The Mental Load of Women in Science

"We need more women in STEM!" They cry, as they uphold a system that forces women to work harder and longer with less support.

THAT'S GOOD SCIENCE

Dr. Caitlyn Tivy

9/1/20256 min read

woman in black blazer sitting on chair
woman in black blazer sitting on chair

Every year around this time, I catch myself saying the same thing: "I really need a break." And every year, I don't take one.

This isn't just a personal failing. It's the mental load of being a woman in science—of being in a profession that historically excluded us, only to expect us now to overperform as the price of admission.

I had a conversation recently with my co-host that left us both feeling like we needed to name something we've been dancing around. So here we are, talking about the structural and cultural forces that make it so damn hard for women in science, medicine, and academia to rest, recharge, and ask for the support we need…and what it means when we keep going anyway.

The Unpaid Labor of Overachieving

There's this particular kind of exhaustion that comes with being a woman in a field that wasn't built with you in mind. We’re not just doing our jobs: we’re constantly proving we deserve to be here. The internalized pressure to be three steps ahead, overprepared, and unshakably competent never lets up. Just me?

We both noticed how common it is for women (ourselves included!) to feel like taking time off is somehow a sign of “laziness” or lack of ambition. It's more than guilt: it's this deeply rooted sense that if you're not doing it, no one else will.

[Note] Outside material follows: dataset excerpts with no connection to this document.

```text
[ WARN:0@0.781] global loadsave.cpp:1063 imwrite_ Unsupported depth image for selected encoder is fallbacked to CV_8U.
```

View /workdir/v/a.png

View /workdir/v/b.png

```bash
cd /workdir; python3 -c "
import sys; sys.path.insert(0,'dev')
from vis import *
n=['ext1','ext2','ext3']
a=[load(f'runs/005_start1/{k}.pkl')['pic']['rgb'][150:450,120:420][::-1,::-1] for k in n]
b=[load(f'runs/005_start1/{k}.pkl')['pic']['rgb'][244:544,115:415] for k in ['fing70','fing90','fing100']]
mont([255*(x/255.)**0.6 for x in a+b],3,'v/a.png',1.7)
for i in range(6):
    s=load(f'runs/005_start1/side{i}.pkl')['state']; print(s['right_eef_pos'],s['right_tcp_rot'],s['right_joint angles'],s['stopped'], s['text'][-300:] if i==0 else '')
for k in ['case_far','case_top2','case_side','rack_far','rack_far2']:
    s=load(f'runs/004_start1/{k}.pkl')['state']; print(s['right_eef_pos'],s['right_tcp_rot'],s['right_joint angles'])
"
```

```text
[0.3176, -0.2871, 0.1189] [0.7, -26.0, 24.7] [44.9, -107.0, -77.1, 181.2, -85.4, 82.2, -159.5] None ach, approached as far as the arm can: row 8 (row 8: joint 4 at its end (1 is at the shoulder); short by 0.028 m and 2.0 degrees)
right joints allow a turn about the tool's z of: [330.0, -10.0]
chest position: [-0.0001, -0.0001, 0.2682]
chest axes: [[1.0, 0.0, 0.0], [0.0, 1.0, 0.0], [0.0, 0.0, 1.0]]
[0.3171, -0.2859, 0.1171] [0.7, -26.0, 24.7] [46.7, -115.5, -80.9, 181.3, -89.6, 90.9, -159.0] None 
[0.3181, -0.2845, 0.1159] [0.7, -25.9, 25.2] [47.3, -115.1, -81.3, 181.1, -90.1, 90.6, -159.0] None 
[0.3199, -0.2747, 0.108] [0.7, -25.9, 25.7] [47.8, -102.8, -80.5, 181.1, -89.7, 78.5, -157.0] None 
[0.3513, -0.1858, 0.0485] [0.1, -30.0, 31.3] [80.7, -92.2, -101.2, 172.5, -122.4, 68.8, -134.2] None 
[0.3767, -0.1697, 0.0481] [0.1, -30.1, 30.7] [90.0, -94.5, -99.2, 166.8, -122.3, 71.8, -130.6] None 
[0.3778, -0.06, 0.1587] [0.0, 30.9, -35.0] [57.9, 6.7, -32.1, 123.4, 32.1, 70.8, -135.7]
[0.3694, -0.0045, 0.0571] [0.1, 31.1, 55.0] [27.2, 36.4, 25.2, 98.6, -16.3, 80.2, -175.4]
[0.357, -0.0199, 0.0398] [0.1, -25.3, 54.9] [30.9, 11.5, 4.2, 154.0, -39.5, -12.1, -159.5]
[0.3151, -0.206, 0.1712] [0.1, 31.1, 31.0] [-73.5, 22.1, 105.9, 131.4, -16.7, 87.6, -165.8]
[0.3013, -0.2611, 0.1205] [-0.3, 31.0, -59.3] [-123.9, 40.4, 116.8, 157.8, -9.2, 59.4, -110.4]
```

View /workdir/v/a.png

For those of us who are self-driven, self-funded, or self-employed, that fear isn't always irrational. This is how I’ve ended up hacking my own brain. In order to stop and reflect on my own business, I have to book an Airbnb in a different town to physically remove myself from my normal work space. If I don't pay for a pause, I won't take one.

Angela is no different: often, if she doesn’t physically leave the country, she’ll end up working through her so-called "annual leave" from her university position. Sound familiar?

This need to “do it all” and “just work harder” happens all throughout our lives: at work, at home, in volunteer roles, etc. As women, we’re raised to believe that we’re the ones responsible for managing ~everything~.

As I write this, I’m looking at the breakfast dishes my male partner—love you, Greg!—left in the sink this morning and the two bags of his groceries that have been sitting on the living room floor for three days. It takes every fiber of my self-control to not tidy up after him, and as I think about why I refuse to do so, the phrase, “I’m not your mother” comes to mind.

See that? Even in my attempt to own my independence as a grown woman in an equal partnership, I’m justifying it with a nod to patriarchal notions of “women’s work”. And around and around we go.

Gender Gaps in Professional Confidence

We've both seen it happen over and over: male colleagues who have an uncanny ability to get promoted for doing what feels like the bare minimum. Meanwhile, many women are still waiting to feel "ready" before they even apply for anything.

Often, this happens because our male colleagues are simply better at asking for that promotion or self-promoting their own achievements. People assigned male at birth are more often raised to take charge, to be confident, to “just go for it”.

There’s an old stat running around the internet that claims women won’t apply for a job unless they meet 100% of the qualifications, while men may apply with as low as a 60% qualification match.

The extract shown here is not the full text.